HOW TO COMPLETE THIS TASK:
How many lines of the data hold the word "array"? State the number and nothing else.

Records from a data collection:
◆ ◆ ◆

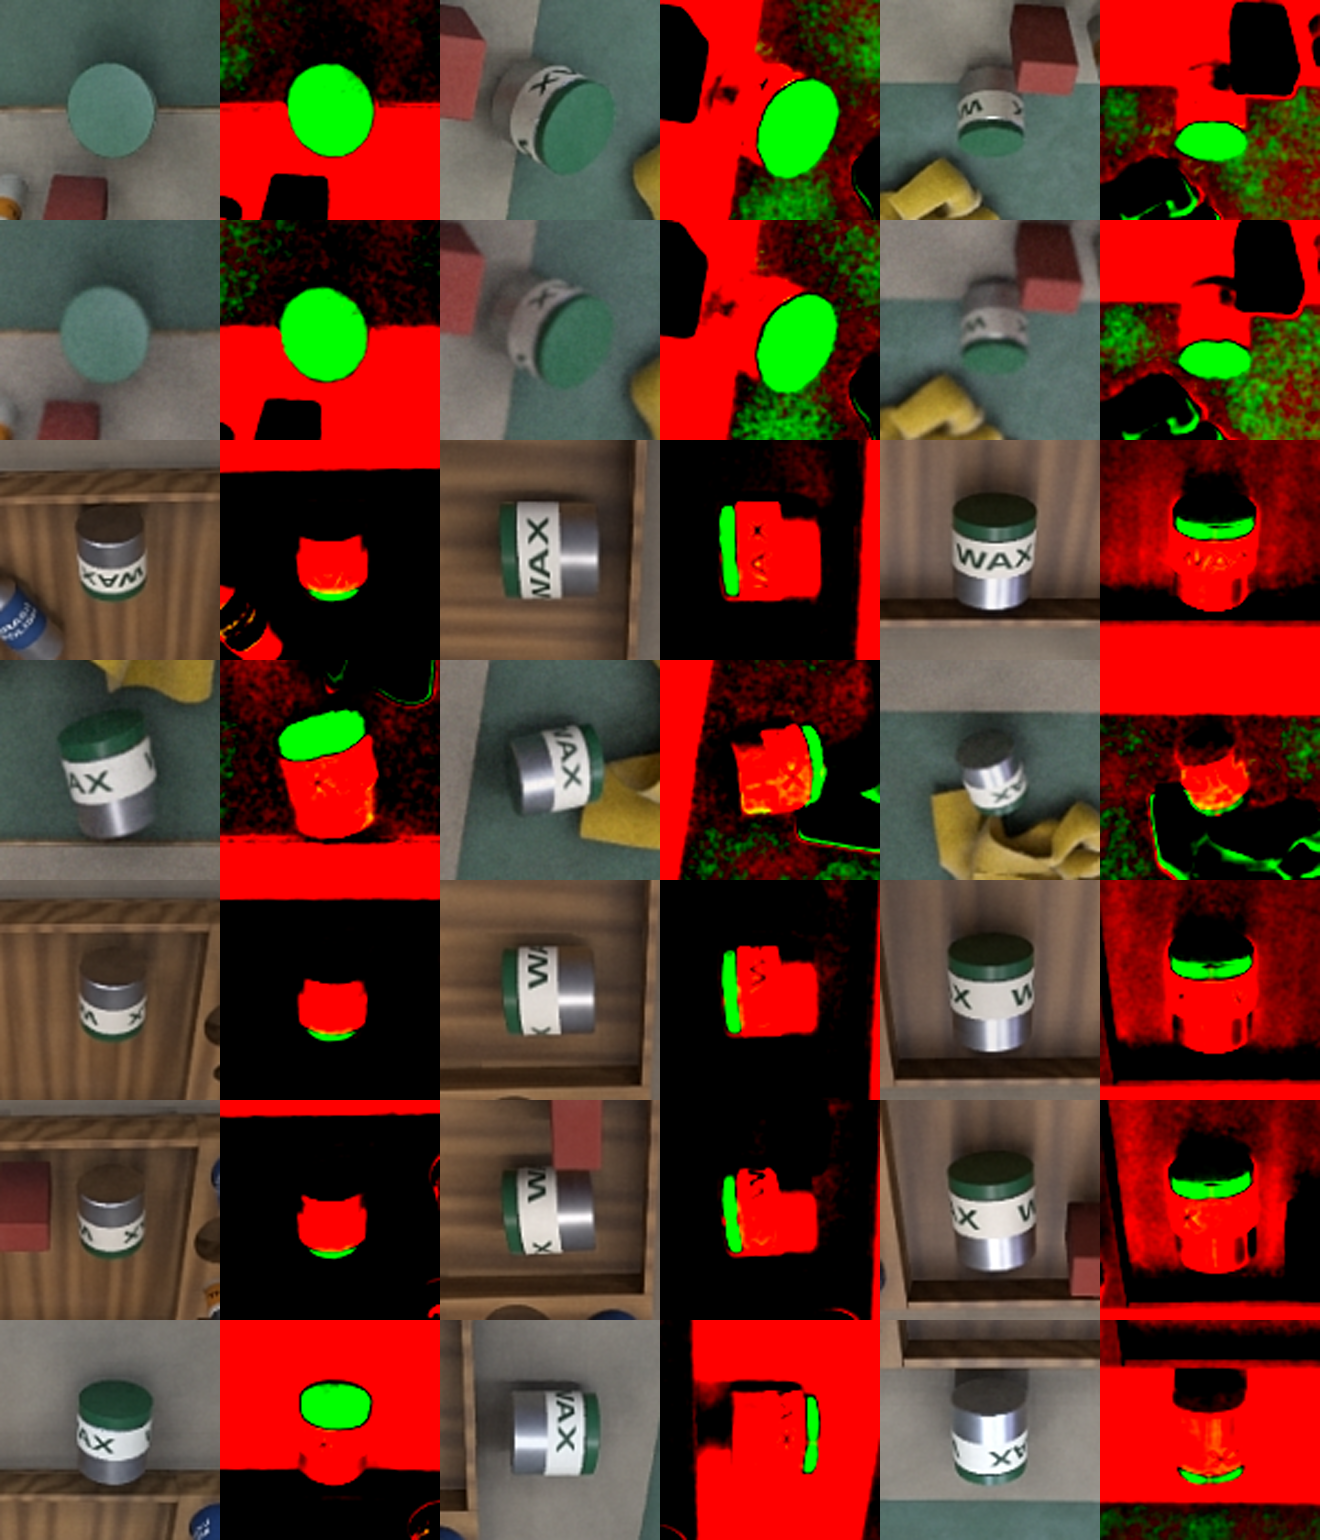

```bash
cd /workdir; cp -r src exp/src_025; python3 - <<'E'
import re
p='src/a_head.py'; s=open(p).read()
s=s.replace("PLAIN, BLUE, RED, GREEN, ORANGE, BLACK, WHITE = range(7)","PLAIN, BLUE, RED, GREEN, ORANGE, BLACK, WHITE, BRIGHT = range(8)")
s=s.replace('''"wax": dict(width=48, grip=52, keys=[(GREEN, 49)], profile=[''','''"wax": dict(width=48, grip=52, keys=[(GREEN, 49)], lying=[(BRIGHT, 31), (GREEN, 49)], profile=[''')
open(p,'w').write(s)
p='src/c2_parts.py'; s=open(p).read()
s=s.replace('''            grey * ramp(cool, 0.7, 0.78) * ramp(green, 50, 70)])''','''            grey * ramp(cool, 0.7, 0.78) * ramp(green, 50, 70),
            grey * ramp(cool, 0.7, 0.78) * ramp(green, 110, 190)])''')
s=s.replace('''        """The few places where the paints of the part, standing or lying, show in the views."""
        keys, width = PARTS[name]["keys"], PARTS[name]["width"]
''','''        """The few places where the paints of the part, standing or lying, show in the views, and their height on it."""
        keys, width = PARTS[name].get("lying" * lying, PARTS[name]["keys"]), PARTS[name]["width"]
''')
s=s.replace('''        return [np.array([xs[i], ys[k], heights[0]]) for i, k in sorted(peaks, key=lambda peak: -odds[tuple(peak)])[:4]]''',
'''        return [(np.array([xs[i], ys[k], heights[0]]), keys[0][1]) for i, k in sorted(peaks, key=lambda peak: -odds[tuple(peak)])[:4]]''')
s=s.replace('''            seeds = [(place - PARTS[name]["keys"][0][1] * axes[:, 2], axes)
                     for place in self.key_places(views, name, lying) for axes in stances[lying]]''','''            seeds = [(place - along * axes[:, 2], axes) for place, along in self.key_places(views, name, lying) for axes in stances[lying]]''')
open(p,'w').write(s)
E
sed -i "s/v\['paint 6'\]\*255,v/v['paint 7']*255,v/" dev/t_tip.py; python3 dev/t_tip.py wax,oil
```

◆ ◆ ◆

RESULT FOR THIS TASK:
2